BERT-BankingClassifier
This model is a fine-tuned version of google-bert/bert-base-uncased on an unknown dataset. It achieves the following results on the evaluation set:
- Loss: 0.2867
- Accuracy: 0.9326
Model description
This model is a BERT (bert-base-uncased) model fine-tuned using the Banking77 dataset for text classification tasks. Banking77 is a dataset designed to categorize customer support messages in the banking and finance domain into 77 distinct categories. This model is specifically tailored for classifying customer complaints and inquiries in the banking sector, helping to assign messages to the correct categories effectively.
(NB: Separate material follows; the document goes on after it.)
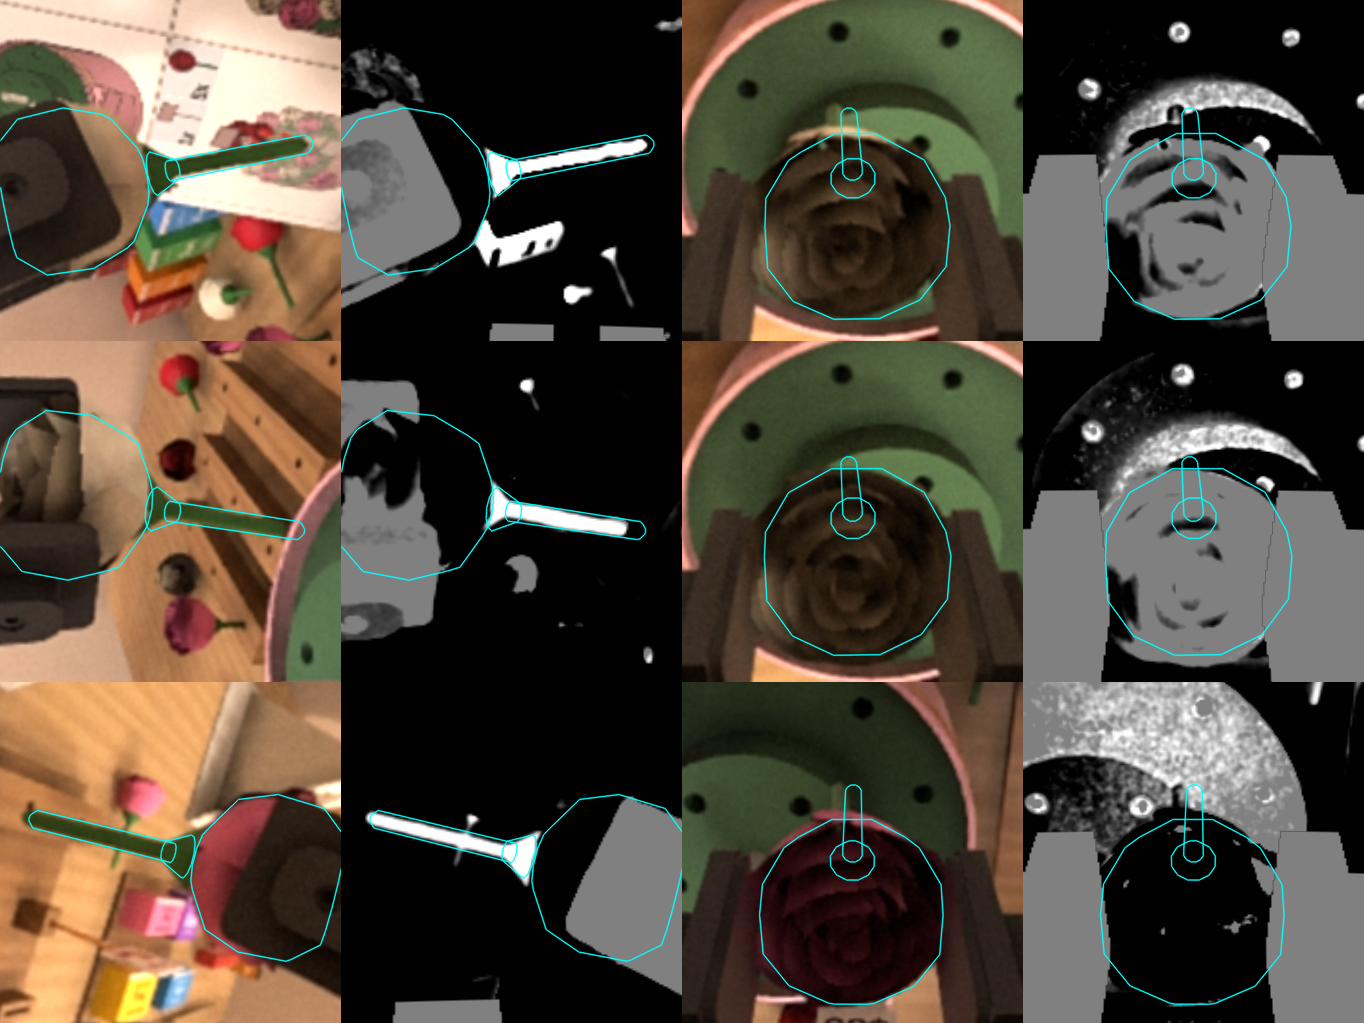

Fine-Tuning Process : https://github.com/saribasmetehan/bank_administrative_assistant/blob/main/BERT_BankingClassifier.ipynb
Label Index | Intent Category |
---|---|
0 | activate_my_card |
1 | age_limit |
2 | apple_pay_or_google_pay |
3 | atm_support |
4 | automatic_top_up |
5 | balance_not_updated_after_bank_transfer |
6 | balance_not_updated_after_cheque_or_cash_deposit |
7 | beneficiary_not_allowed |
8 | cancel_transfer |
9 | card_about_to_expire |
10 | card_acceptance |
11 | card_arrival |
12 | card_delivery_estimate |
13 | card_linking |
14 | card_not_working |
15 | card_payment_fee_charged |
16 | card_payment_not_recognised |
17 | card_payment_wrong_exchange_rate |
18 | card_swallowed |
19 | cash_withdrawal_charge |
20 | cash_withdrawal_not_recognised |
21 | change_pin |
22 | compromised_card |
23 | contactless_not_working |
24 | country_support |
25 | declined_card_payment |
26 | declined_cash_withdrawal |
27 | declined_transfer |
28 | direct_debit_payment_not_recognised |
29 | disposable_card_limits |
30 | edit_personal_details |
31 | exchange_charge |
32 | exchange_rate |
33 | exchange_via_app |
34 | extra_charge_on_statement |
35 | failed_transfer |
36 | fiat_currency_support |
37 | get_disposable_virtual_card |
38 | get_physical_card |
39 | getting_spare_card |
40 | getting_virtual_card |
41 | lost_or_stolen_card |
42 | lost_or_stolen_phone |
43 | order_physical_card |
44 | passcode_forgotten |
45 | pending_card_payment |
46 | pending_cash_withdrawal |
47 | pending_top_up |
48 | pending_transfer |
49 | pin_blocked |
50 | receiving_money |
51 | refund_not_showing_up |
52 | request_refund |
53 | reverted_card_payment |
54 | supported_cards_and_currencies |
55 | terminate_account |
56 | top_up_by_bank_transfer_charge |
57 | top_up_by_card_charge |
58 | top_up_by_cash_or_cheque |
59 | top_up_failed |
60 | top_up_limits |
61 | top_up_reverted |
62 | topping_up_by_card |
63 | transaction_charged_twice |
64 | transfer_fee_charged |
65 | transfer_into_account |
66 | transfer_not_received_by_recipient |
67 | transfer_timing |
68 | unable_to_verify_identity |
69 | verify_my_identity |
70 | verify_source_of_funds |
71 | verify_top_up |
72 | virtual_card_not_working |
73 | visa_or_mastercard |
74 | why_verify_identity |
75 | wrong_amount_of_cash_received |
76 | wrong_exchange_rate_for_cash_withdrawal |
Example
from transformers import pipeline, AutoTokenizer
text = "i forgot my PIN"
model_id = "saribasmetehan/BERT-BankingClassifier"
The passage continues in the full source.